When you think of canals, Venice, Amsterdam and Bangkok come to mind. Not Berlin. Yet it has almost 200 kilometres of navigable waterways. Canals, and so much green, so many trees, parks and bicycle paths? Where was the Berlin of popular imagination? Of shadows and spies? That Amsterdam comes to mind isn't surprising; Dutch immigrants who moved into the swampy Berlin area in the early 18th century proceeded to drain the area and build dams - as the Dutch seem to do. The avenues that grew up on top of these dams still exist today, as is evident in their names: Kurfurstendamm, Kaiserdamm and Mehringdamm.

I have never seen so much graffiti as in the new Berlin: there is graffiti everywhere. Some clever walls painted at railway stations, and more on every conceivable flat vertical surface through the entire city. The place must be crawling alive at night with adolescents, armed with spray cans in the other. Maybe it's a fallout from the demise of The Wall. At one time they could deface or decorate that with impunity; now, rather than face the withdrawal symptoms, the whole city is fair game.

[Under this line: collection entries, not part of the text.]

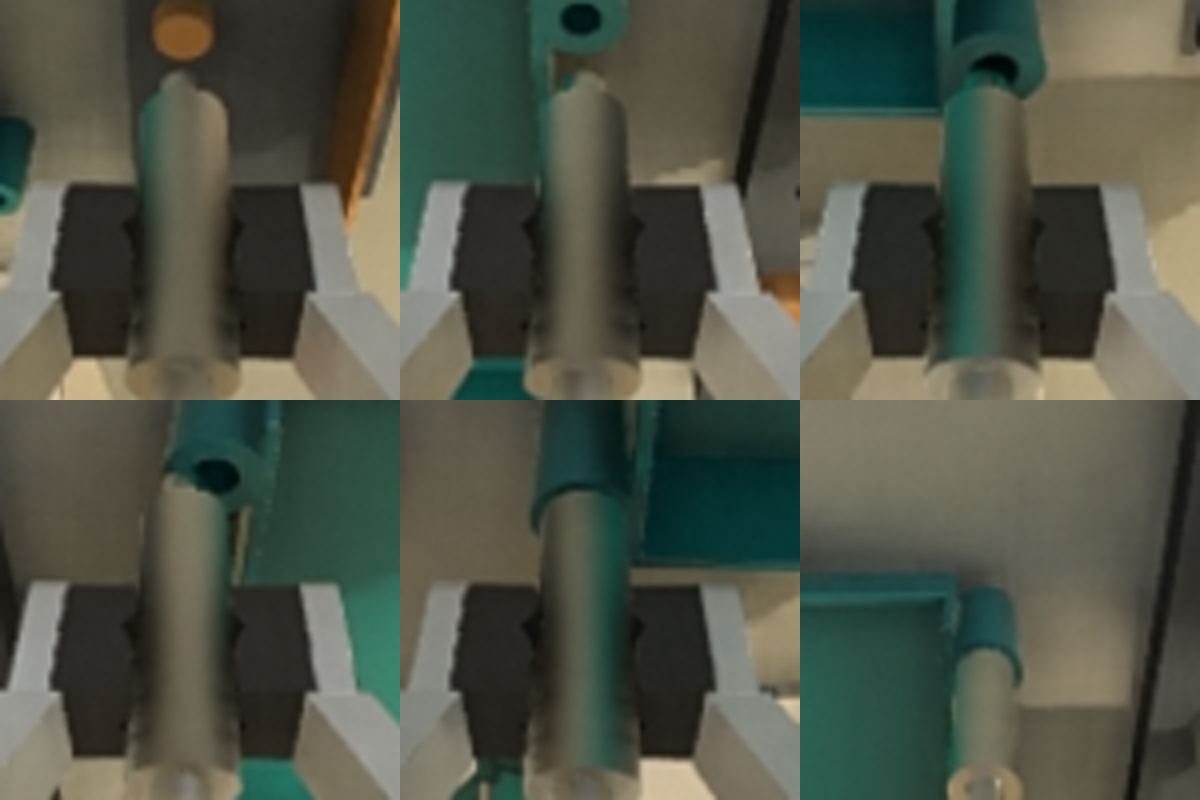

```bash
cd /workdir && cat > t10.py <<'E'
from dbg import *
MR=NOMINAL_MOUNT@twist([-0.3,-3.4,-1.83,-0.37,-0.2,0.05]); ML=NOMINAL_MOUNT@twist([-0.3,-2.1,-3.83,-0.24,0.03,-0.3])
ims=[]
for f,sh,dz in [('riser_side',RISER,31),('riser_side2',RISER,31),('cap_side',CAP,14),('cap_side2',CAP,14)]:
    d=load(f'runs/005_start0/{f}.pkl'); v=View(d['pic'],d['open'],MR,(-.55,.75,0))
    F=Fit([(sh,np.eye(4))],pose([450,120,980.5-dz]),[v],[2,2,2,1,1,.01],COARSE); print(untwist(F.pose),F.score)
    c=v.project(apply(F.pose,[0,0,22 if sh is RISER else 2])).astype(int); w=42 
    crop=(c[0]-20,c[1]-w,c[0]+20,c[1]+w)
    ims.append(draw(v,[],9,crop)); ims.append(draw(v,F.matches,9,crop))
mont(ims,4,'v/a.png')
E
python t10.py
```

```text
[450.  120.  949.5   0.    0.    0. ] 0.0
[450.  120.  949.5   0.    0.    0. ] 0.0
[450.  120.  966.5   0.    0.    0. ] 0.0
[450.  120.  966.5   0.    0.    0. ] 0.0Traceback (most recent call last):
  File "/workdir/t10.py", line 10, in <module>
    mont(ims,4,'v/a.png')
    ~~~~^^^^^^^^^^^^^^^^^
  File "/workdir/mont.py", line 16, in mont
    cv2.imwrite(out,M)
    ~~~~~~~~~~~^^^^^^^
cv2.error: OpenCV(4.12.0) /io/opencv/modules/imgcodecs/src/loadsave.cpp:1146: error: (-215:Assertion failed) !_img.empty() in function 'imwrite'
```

This is most evident in the leafy area of Potsdam. Behind the Iron Curtain until 1989, the young people there had a field day in the post-1989 years. They thought that freedom meant they could do what they liked. It was difficult for them. Despite this, Potsdam is worth a visit. Potsdam is home to the Cecilienhof, where Winston Churchill, Joseph Stalin and Franklin D. Roosevelt met to carve up post-war Europe. Built in the style of a British country manor house, it is more incongruous than interesting and worth the trip only for the dilapidated villas that surround it.
They are stark evidence of the not-so-long-ago departure of the Russian army from east Germany. Once lived in by Russian officers, some have been renovated, but many stand empty, gutted by former occupants who took with them everything that wasn't nailed down - doors and toilet seats included. A defaced bust of Lenin plonked in the shadows of a cafe garden also testify to almost 50 years of Russian influence in the town.
The main shopping area is lively and lovely, bustling with newly-opened and recently-renovated craft shops, bars, hotels and cafes. The pretty church square hosts a flea market and, in the narrow streets fanning out from it, Dutch influence is again evident in the red brickwork and gables.
Berlin is a knot of contradictions, where the future and history collide. They continue to collide in the movement of the more bohemian element of West Berlin from places such as Kreuzeberg to the former east as the once-shunned areas close to the Wall are gradually gentrified.
Where the two sides of Berlin met at the Wall, they turned away from each other, creating in the vacuum of investment and development a low-rent area on what had become Berlin's periphery. Almost overnight in 1989, the area returned to the centre of the city. "The Kreuzeberg scene" has slowly moved to a similar area in the former east which is called Prenzlauer Berg where rents are lower. Rents here have gone up as much as 800 per cent.
And the collisions continue, especially in the eastern part of the city where the locals are suspicious of the seemingly untrammelled march of "the West" into their lives. They feel that it is being foisted on them and that their former identity is not respected enough. This is no more evident than on Warsawer Strasse – which prior to reunification had no shops in it to speak of, no cafes, no restaurants. Today it has traffic jams and a McDonalds.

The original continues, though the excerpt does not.